Curiously, incumbent Democratic Senator Patty Murray does not mention the issue either. Murray won her first election in 1992 campaigning as “just a Mom in tennis shoes,” a phrase that had been used by her opponent who was trying to dismiss her as a serious candidate. If you got to the NARAL Pro-Choice America website, you will find that she has been endorsed by the pro-choice organization. And, Murray’s website indicates that she is unafraid of one social issue: She has a long list of her positions in favor of various gay rights issues.
The race is rated as a toss-up by both Real Clear Politics and the Cook Political Report. Polls are all within the margin of error. Murray had a big lead in campaign contributions at the end of the last FEC reporting quarter, with $6.8 million cash-on-hand to Rossi’s $1.3 million, but as these Super PACs, most of them supporting the GOP, pour out of state, and possibly out of country, cash into various races, Rossi may be able to match Murray on the airwaves.

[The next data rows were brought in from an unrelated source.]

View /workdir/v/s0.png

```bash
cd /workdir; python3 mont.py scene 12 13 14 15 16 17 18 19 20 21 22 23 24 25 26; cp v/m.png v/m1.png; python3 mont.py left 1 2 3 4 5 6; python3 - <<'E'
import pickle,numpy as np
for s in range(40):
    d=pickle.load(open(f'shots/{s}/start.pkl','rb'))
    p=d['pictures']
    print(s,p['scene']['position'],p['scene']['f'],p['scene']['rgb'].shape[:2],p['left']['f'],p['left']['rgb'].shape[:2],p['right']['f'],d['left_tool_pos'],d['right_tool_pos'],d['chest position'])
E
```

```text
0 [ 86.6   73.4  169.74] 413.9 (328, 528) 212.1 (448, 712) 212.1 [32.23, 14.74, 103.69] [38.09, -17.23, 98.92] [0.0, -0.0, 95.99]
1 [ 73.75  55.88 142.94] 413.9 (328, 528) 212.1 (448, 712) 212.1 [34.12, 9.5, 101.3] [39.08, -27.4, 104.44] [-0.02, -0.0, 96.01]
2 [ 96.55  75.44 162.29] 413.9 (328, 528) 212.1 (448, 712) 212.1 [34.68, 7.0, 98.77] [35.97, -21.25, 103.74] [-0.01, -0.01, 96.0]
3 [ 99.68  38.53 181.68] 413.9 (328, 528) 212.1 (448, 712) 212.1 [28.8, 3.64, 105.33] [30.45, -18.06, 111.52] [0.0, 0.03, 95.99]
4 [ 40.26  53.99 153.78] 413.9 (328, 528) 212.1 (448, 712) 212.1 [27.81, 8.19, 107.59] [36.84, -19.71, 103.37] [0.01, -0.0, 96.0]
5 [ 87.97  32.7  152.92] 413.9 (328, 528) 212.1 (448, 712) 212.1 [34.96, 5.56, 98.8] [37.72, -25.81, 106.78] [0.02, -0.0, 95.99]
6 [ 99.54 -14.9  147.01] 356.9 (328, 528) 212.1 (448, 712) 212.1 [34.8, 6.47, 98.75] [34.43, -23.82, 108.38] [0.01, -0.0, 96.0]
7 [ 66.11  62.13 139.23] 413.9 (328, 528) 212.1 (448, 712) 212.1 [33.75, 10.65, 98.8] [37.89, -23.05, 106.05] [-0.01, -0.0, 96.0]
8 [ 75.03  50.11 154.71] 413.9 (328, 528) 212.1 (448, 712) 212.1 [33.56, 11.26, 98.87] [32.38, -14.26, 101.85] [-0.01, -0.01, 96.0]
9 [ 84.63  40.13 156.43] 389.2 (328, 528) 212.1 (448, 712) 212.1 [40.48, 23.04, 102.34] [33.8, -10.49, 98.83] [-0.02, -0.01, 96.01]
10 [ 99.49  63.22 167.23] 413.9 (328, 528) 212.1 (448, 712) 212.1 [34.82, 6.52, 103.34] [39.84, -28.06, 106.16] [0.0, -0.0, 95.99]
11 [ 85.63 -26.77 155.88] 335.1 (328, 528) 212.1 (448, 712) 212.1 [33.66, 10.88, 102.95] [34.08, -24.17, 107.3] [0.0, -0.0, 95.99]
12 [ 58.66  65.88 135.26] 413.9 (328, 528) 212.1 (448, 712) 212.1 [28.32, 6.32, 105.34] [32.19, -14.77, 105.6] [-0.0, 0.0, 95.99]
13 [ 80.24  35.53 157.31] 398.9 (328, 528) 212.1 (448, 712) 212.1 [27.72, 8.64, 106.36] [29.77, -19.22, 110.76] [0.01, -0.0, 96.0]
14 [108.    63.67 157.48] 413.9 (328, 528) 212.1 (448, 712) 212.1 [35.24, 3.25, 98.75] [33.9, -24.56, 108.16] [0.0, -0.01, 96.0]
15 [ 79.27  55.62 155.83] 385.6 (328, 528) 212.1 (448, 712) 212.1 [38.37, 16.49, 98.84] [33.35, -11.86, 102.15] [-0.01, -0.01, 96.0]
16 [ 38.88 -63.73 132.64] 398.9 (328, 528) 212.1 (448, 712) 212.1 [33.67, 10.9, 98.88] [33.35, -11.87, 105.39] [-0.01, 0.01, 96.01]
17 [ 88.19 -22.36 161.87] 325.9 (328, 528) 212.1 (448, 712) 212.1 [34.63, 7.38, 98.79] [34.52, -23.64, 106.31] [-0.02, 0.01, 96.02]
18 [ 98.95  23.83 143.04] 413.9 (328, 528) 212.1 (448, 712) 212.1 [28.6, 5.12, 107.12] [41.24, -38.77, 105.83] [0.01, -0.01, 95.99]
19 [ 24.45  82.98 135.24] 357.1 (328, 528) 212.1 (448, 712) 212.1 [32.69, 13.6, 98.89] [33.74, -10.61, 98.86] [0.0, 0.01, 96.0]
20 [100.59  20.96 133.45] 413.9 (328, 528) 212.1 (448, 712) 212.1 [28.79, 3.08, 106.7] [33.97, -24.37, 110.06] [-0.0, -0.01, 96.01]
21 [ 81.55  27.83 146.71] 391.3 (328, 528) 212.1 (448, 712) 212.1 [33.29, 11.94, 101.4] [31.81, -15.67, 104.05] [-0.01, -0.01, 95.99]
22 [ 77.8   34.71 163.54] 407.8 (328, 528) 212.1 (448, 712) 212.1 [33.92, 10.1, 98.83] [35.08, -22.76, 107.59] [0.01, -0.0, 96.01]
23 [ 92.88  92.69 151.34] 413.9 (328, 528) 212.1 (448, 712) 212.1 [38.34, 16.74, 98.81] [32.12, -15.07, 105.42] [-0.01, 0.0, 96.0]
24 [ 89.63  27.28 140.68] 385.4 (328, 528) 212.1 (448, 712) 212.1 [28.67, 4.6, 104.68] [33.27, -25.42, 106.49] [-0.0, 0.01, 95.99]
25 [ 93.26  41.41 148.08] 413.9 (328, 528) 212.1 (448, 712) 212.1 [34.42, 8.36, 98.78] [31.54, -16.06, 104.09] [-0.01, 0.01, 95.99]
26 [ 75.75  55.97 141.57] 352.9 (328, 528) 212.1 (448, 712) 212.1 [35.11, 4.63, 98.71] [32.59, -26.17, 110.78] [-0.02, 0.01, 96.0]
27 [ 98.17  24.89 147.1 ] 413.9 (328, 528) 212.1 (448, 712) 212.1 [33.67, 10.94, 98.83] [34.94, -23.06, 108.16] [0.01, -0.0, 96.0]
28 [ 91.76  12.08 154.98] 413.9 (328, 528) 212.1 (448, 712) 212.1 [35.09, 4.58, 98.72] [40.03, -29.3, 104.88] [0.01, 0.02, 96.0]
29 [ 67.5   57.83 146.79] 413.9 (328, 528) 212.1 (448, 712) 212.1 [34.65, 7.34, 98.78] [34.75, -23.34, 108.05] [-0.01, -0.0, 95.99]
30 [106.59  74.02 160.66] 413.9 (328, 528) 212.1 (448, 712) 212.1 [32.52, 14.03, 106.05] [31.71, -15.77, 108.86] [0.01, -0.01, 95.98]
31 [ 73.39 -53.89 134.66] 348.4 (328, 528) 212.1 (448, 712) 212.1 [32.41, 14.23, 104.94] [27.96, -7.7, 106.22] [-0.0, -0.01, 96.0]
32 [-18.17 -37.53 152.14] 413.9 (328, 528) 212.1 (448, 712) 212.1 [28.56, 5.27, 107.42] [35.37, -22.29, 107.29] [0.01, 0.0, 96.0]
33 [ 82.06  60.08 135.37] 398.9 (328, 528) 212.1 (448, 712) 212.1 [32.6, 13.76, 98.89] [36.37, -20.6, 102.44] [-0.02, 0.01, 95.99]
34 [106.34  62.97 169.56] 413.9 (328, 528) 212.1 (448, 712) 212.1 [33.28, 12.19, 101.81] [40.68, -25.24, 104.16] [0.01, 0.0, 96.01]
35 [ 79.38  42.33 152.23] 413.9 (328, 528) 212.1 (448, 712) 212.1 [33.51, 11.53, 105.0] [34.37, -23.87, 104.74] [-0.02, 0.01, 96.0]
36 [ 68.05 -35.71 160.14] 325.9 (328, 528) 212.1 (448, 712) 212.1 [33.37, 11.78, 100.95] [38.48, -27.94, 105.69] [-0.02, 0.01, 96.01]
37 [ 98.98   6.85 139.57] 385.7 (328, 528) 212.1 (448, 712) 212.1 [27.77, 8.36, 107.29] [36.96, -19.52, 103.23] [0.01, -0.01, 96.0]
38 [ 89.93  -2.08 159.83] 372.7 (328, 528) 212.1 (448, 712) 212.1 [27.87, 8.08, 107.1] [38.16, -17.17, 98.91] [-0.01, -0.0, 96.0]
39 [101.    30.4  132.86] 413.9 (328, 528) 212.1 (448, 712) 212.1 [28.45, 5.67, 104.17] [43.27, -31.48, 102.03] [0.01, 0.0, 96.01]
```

The divergence of opinion on the pages of National Review points to a division within the GOP, and within its opinion-forming class, that is not going away anytime soon. Ms. Lopez, who is always more prolific than she is profound, may be satisfied with one line in a 21-page document about the Hyde Amendment just as she may have been satisfied with the GOP presidents’ habit of never leaving their seats in the Oval Office to walk outside and address the March-for-Life in person but phone in their speech to avoid a photo with pro-lifers. Certainly, Lopez is smart enough to realize that a candidate who does not campaign on an issue does not feel obliged to deliver on that issue once elected. Someday Lopez may wake up and realize that the GOP is not, never has been, and probably never will be, a party organized around anything except its business interests and economic theories, not social conservatism. The Tea Party has made this even more the case. Perhaps it is time for right-to-life groups to try a different approach and stop being a mere arm of the GOP establishment but craft a genuine bipartisan approach that might yield better results.
The role of religiously motivated voters, especially Catholics – in Washington state and elsewhere – in the upcoming midterms will be the subject of a panel discussion next Wednesday at the National Press Club sponsored by Catholic University’s Institute for Policy Research and Catholic Studies. It is not to be missed.